Le risorse messe in campo per ‘Giovani IN Rete 2026-2027’

La Giunta regionale ha stanziato per questo progetto, previsto dall’accordo sottoscritto dal sottosegretario Picchi e da monsignor Gervasoni, 930.000 euro per il biennio 2026-2027, con un incremento di 330.000 euro rispetto ai 600.000 euro destinati al biennio 2025-2026. A queste risorse si aggiungono 300.000 euro messi a disposizione dalla Regione Ecclesiastica Lombardia e 4 milioni di euro di cofinanziamento a tasso zero per 15 anni garantiti dall’Istituto per il Credito Sportivo e Culturale. Le risorse complessivamente attivabili raggiungono così quota 5 milioni di euro, fondi che consentiranno di sostenere 150 progetti educativi sull’intero territorio lombardo.

Fontana: oratori centrali per la crescita dei giovani

intervento del presidente Fontana alla presentazione del progetto ‘Giovani IN Rete’

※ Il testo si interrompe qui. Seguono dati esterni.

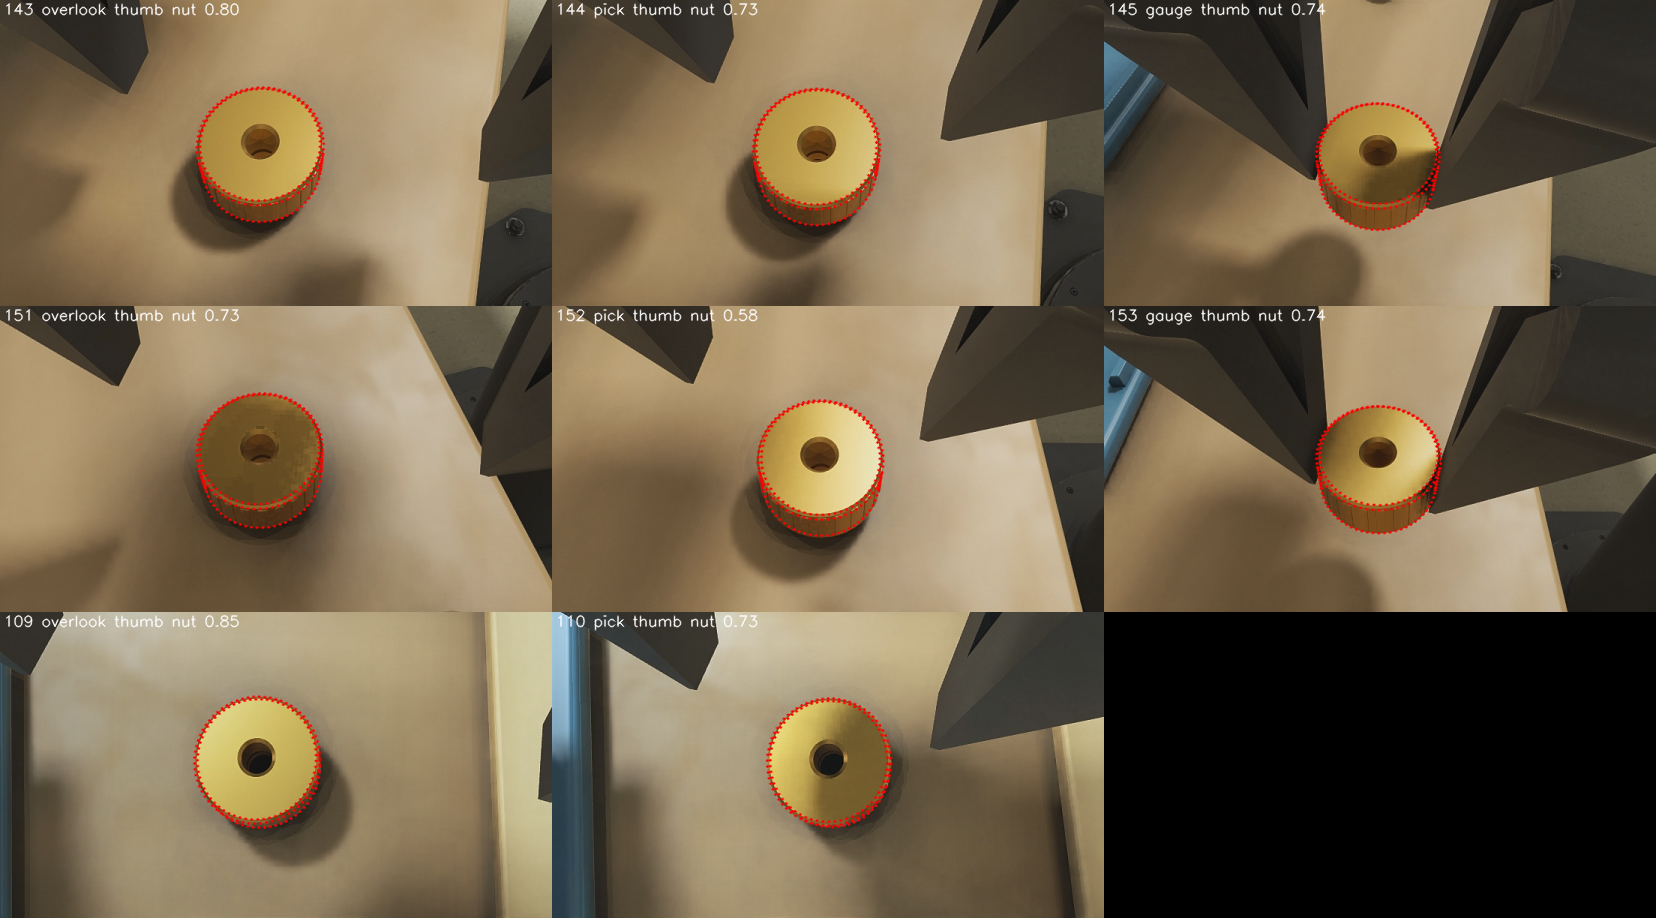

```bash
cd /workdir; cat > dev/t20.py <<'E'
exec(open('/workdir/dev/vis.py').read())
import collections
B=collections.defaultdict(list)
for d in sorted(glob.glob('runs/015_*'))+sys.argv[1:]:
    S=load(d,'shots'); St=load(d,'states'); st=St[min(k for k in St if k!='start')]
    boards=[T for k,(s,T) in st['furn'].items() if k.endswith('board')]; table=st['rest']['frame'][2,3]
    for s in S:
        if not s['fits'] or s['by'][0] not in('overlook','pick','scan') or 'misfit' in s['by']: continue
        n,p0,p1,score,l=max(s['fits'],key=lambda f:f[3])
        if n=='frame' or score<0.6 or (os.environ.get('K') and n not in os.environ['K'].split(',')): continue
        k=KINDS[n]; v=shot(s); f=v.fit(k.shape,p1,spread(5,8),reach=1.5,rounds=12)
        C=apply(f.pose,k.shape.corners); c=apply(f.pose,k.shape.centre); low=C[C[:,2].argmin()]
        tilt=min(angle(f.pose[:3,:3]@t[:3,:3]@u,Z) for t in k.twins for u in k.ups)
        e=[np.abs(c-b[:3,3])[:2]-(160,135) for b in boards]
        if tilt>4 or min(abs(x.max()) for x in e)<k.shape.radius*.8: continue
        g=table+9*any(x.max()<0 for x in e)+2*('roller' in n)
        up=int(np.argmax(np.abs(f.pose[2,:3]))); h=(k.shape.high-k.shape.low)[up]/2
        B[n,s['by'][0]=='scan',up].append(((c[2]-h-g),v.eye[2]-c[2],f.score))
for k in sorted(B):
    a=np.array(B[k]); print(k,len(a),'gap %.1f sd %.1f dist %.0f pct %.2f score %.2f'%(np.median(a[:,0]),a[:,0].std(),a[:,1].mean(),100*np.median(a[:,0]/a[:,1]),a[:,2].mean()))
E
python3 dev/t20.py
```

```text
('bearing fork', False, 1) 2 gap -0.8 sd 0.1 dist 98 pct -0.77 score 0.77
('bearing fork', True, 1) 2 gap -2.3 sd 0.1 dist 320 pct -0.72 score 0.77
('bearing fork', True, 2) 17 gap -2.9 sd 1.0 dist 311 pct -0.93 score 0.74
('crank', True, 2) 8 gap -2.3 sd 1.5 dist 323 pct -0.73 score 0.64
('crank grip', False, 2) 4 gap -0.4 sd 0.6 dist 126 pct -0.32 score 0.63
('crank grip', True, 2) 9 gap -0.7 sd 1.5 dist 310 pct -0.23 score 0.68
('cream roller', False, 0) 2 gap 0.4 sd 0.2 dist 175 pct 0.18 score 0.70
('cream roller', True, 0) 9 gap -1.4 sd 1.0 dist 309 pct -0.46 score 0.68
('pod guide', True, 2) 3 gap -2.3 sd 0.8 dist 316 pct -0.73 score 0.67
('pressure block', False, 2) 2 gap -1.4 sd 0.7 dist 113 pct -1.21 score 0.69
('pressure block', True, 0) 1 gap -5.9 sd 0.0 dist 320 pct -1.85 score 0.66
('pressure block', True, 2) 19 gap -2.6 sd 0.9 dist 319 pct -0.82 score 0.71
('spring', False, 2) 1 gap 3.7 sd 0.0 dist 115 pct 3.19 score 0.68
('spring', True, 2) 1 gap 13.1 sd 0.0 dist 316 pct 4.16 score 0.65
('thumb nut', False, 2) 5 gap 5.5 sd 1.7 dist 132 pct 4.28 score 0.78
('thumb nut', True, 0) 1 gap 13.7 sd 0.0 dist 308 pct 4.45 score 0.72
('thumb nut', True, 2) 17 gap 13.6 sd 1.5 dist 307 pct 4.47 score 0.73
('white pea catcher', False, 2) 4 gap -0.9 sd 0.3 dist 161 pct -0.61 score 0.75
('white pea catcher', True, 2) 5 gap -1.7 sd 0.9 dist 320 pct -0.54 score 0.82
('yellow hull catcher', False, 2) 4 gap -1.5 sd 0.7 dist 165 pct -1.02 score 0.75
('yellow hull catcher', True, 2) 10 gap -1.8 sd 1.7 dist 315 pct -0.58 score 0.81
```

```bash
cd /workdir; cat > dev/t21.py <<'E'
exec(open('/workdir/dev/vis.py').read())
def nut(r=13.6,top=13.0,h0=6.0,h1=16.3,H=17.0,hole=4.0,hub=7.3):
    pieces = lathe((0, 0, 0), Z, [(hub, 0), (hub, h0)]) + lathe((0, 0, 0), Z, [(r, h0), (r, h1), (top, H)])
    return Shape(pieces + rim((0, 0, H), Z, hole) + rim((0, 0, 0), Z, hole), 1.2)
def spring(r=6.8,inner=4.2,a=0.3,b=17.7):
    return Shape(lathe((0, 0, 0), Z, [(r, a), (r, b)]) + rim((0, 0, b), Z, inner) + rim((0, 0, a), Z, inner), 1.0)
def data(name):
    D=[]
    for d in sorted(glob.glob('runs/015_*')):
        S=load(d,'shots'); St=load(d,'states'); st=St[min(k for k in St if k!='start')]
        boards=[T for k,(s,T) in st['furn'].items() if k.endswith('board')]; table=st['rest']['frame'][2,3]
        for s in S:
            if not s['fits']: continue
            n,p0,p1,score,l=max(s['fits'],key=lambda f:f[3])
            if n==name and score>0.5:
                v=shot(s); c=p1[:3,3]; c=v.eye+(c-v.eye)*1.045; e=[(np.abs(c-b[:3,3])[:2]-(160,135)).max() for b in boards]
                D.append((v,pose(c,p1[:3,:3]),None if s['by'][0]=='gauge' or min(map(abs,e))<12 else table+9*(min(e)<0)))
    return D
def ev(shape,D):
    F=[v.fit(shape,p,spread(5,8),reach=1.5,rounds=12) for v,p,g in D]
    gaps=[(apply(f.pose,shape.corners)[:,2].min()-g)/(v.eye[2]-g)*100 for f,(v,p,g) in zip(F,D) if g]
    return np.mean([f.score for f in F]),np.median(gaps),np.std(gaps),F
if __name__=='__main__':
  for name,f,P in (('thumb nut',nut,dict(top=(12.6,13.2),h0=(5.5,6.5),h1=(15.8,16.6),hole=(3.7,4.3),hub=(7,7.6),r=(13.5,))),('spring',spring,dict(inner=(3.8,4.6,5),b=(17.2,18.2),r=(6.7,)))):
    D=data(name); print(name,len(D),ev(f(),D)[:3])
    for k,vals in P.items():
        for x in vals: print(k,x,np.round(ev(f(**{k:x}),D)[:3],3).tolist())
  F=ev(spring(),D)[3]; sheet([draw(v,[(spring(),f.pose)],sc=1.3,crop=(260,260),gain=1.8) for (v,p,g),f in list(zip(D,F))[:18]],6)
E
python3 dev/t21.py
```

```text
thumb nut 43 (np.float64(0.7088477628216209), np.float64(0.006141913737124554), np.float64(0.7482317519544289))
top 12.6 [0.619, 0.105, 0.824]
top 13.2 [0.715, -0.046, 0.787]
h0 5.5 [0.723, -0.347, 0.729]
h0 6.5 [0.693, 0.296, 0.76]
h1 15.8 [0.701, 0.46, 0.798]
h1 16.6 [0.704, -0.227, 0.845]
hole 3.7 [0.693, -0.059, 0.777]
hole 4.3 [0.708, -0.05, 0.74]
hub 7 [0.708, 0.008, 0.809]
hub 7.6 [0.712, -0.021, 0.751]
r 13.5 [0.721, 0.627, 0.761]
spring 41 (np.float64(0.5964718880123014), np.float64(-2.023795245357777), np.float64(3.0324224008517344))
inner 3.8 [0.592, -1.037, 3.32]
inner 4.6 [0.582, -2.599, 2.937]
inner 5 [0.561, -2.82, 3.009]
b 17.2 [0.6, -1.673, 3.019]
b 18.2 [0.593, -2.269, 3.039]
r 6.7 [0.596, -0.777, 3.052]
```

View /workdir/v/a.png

“Questo progetto – ha sottolineato il presidente Fontana  – esprime l’attenzione di Regione Lombardia verso gli oratori, luoghi che accompagnano la crescita e la partecipazione dei giovani alla vita di comunità, rappresentando un presidio educativo e sociale di grande valore. Sono, infatti, importanti spazi di incontro e ascolto, dove si vivono esperienze positive in gruppo e si maturano competenze utili per il futuro. La collaborazione tra Regione Lombardia e Regione Ecclesiastica consente di sostenere una rete capillare e radicata nei territori di queste strutture centrali per i ragazzi. Regione ha valorizzato e accompagnato questo impegno, incrementando le risorse per questo progetto”.

Picchi: oratori favoriscono protagonismo dei giovani

“Mettiamo a disposizione circa 5 milioni di euro – ha evidenziato Federica Picchi –  per i nostri oratori lombardi: 2.300 luoghi che rappresentano punti di riferimento essenziali per giovani e famiglie. La Lombardia ospita circa il 40% degli oratori italiani: un patrimonio sociale che sosteniamo con decisione, sottolineandone il valore formativo e valoriale per l’intera comunità”.

Don Guidi (Fom): investire su oratori è investire sui giovani

“Investire negli oratori – ha detto don Guidi (Fondazione Diocesana per gli Oratori Milanesi) – significa investire nelle comunità e nelle nuove generazioni, sostenendo luoghi che ogni giorno accompagnano migliaia di giovani nel loro percorso di crescita”.

Monsignor Gervasoni: oratori presidio di impegno sociale

sottosegretario Picchi firma accordo per il progetto ‘Giovani IN Rete

La politica – ha spiegato monsignor Gervasoni – trova un input importante nella vivacità sociale. Investire in quest’ambito, soprattutto in campo educativo, è una molto importante e utile, non solo per la politica, ma anche per l’intera società. Gli oratori in Lombardia costituiscono un presidio importante dell’impegno sociale in campo educativo”.

“Queste realtà – ha aggiunto – svolgono la loro funzione in collaborazione con le associazioni sportive, la scuola e gli istituti di formazione professionale. Tutte queste realtà fanno rete di fronte alle iniziative che mettono al centro i giovani. La Chiesa Cattolica tradizionalmente individua l’oratorio come luogo privilegiato di questo impegno. In quest’ottica la collaborazione promossa nell’ambito di questo progetto è molto positiva, perché può rappresentare uno spazio di confronto e riflessione per la società del domani”.

Arcivescovo Delpini: con Giovani IN Rete occasione per riflettere su emergenza educcativa

“Le persone che hanno a cuore il bene comune – ha detto Delpini nel videomessaggio – cercano le risorse, le procedure e le idee migliori per promuoverlo. Tra queste persone di buon senso si collocano i soggetti coinvolti in questo bando che la Regione Lombardia vuole riproporre e che testimonia l’apprezzamento per gli oratori e la volontà di far riflettere sul fatto che l’emergenza educativa e le problematiche dell’età evolutiva hanno bisogno di un contesto propizio per costruire buone relazioni e coltivare stima di se’, con l’obiettivo di diffondere una visione del futuro promettente. Il bando di Regione è un segno di questa buona relazione tra le istituzioni e di una buona finalizzazione delle risorse per il bene comune”.